Posté par Frankie le 23 avril 2017 à 11:51 - Catégorie : , ,
avec Alex R. Hibbert, Ashton Sanders, Trevante Rhodes, Mahershala Ali

Résumé :
À travers trois étapes clés de sa vie, le parcours de Chiron, jeune homme noir et homosexuel, ayant grandi dans un quartier difficile de Miami marqué par le trafic de drogue.





Mon avis :
En début d'année, j'ai fait la liste des films nommés aux Oscars (pour le film lui-même ou leurs acteurs) et que j'avais envie de voir et Moonlight en faisait partie. Moonlight qui a gagné l'Oscar du meilleur film après un mic-mac avec La La Land et que j'ai pu regarder début mars. Si j'ai trouvé le film très bien et très beau, je n'ai pourtant pas été aussi passionnée par la vie de Chiron que je le pensais.

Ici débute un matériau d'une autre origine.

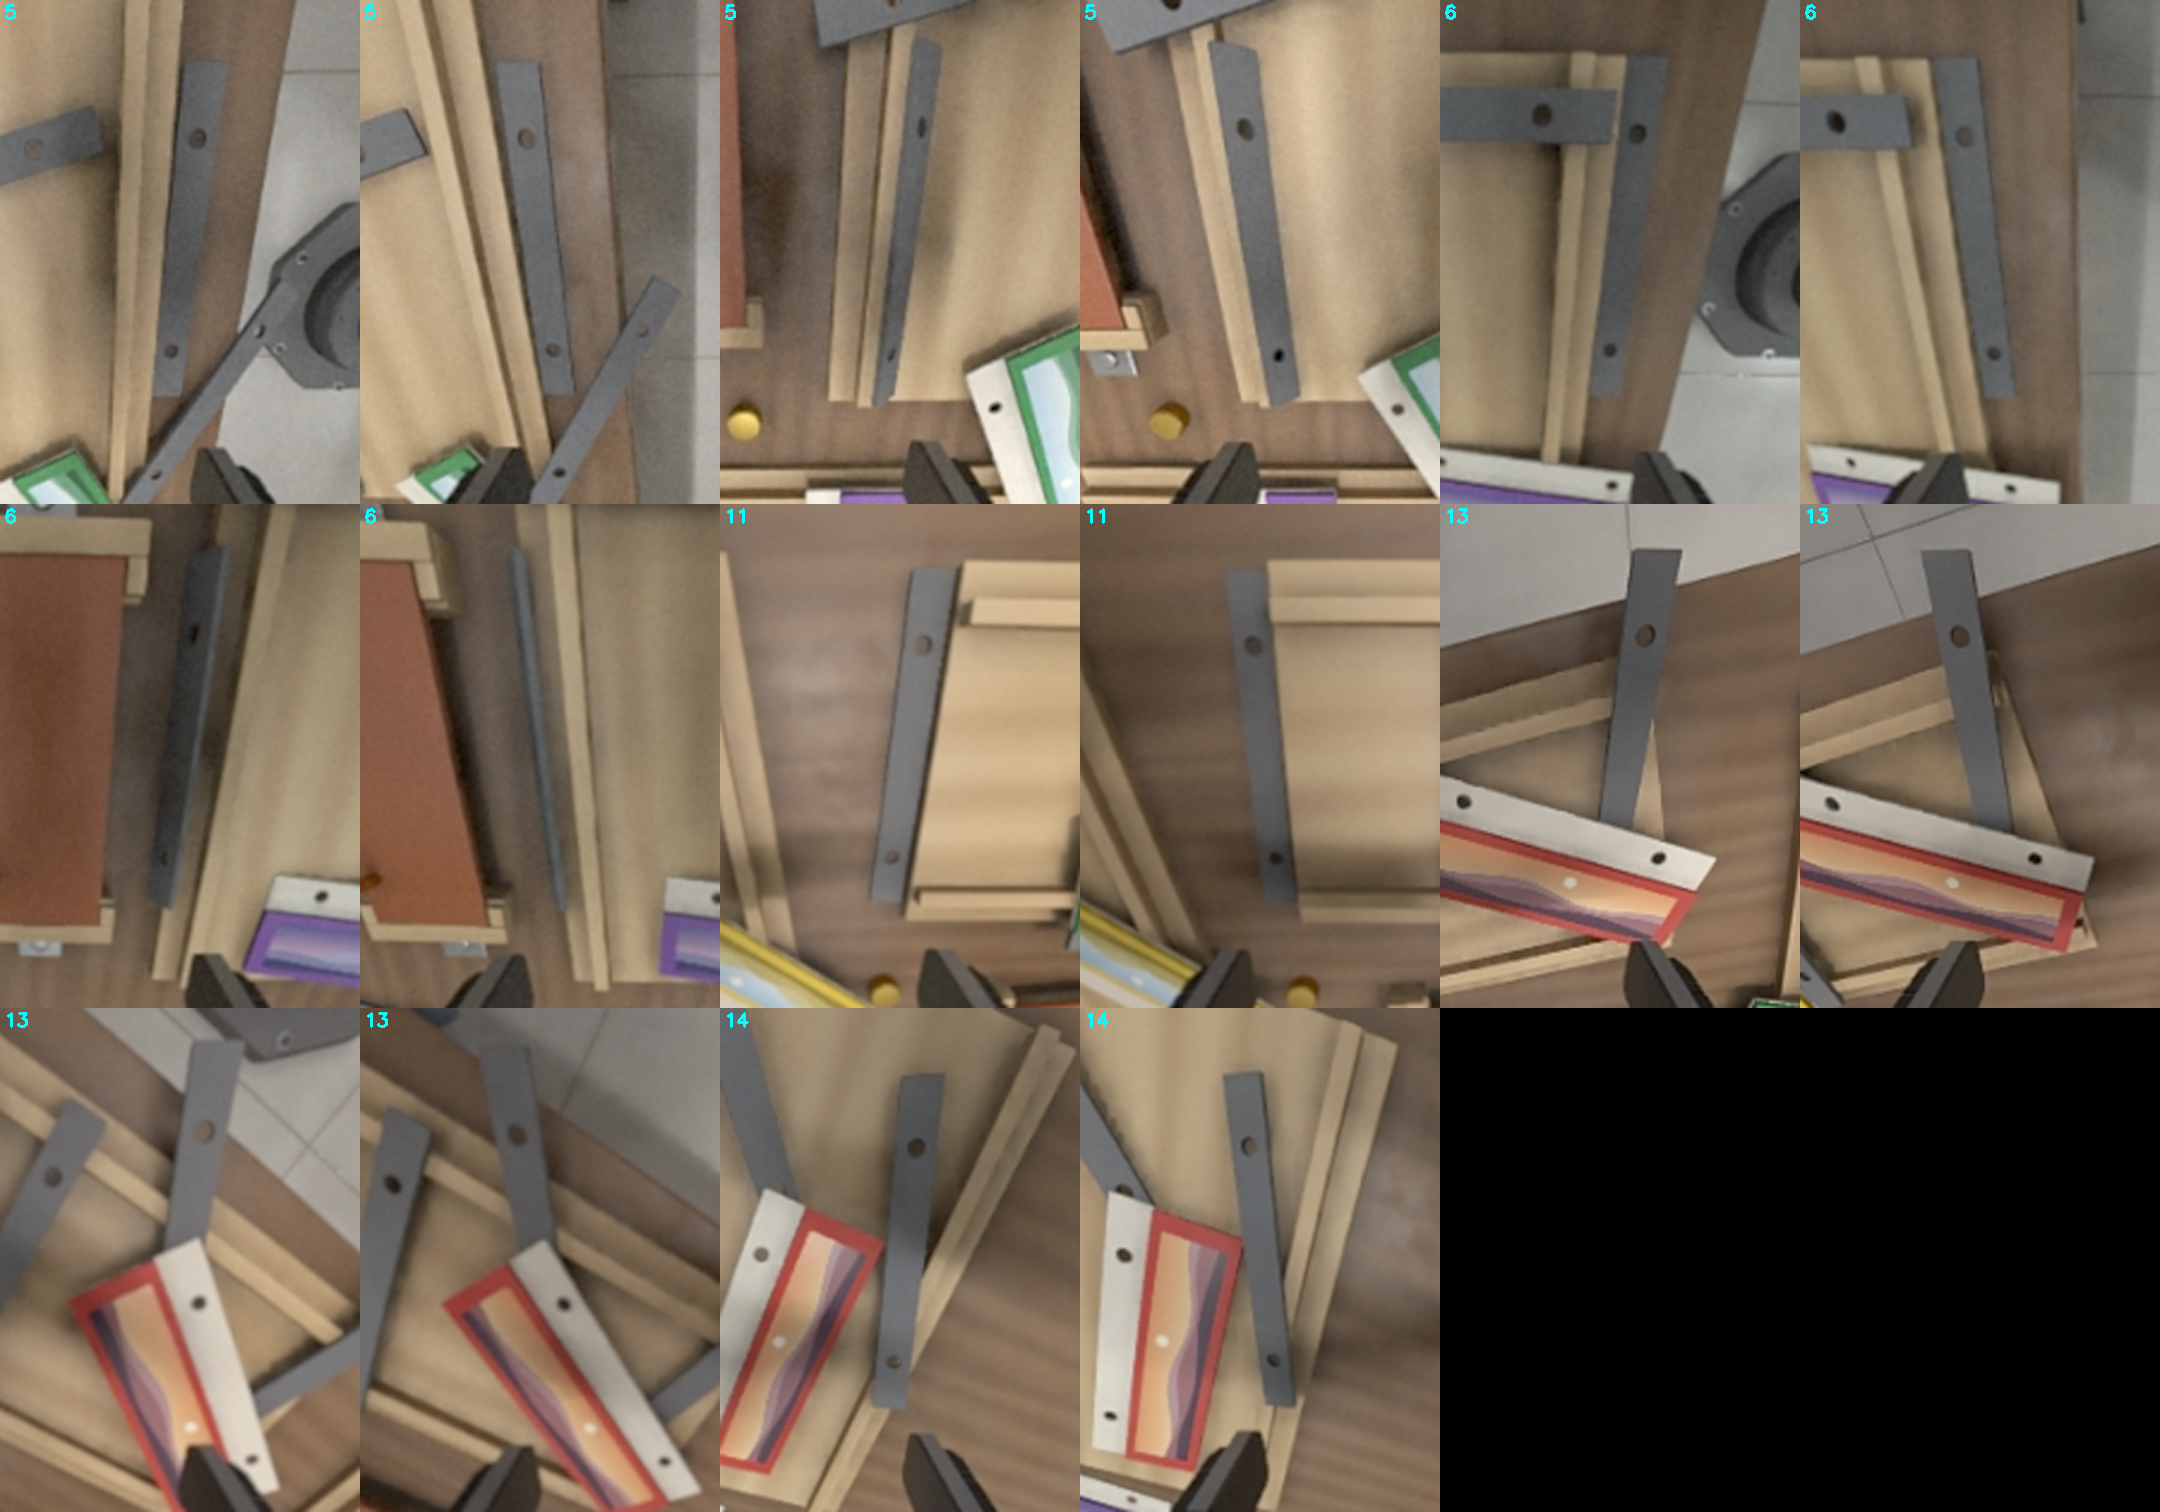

Dans Liberty City, un quartier difficile de Miami, Chiron, dit Little, un jeune garçon introverti est victime de harcèlement et est recueilli par Juan un trafiquant de drogue local qui, avec sa compagne, va devenir une famille de substitution alors que sa propre mère est une droguée qui ne s'occupe pas vraiment de lui. Quelques années plus tard, Chiron a 16 ans, Juan est mort et il passe beaucoup de temps avec Teresa, la compagne de son mentor, qui est plus présente que sa mère pour lui. Harcelé à l'école à cause de son homosexualité, sa vie va prendre un tournant tragique quand Kevin, son ami depuis l'enfance, va le trahir. Devenu adulte, Chiron est sorti de prison et est devenu trafiquant à Atlanta. Un soir, il reçoit un appel de Kevin...

Je comprends que ce film ait su séduire les Oscars et les spectateurs. L'histoire est émouvante, les personnages sont attachants et le parti-pris de parler de Chiron à travers les trois âges charnières de sa vie, son enfance, son adolescence, puis son âge adulte, est plutôt original. Tous les ingrédients sont donc réunis pour en faire "un film à Oscars".  Mais, en ce qui me concerne, l'originalité de ces trois étapes-clés est aussi ce qui fait la faiblesse du film. Ne vous méprenez pas, c'est très bien raconté mais j'ai trouvé que ne s'arrêter que sur 3 moments de la vie de Chiron engendrait de la frustration.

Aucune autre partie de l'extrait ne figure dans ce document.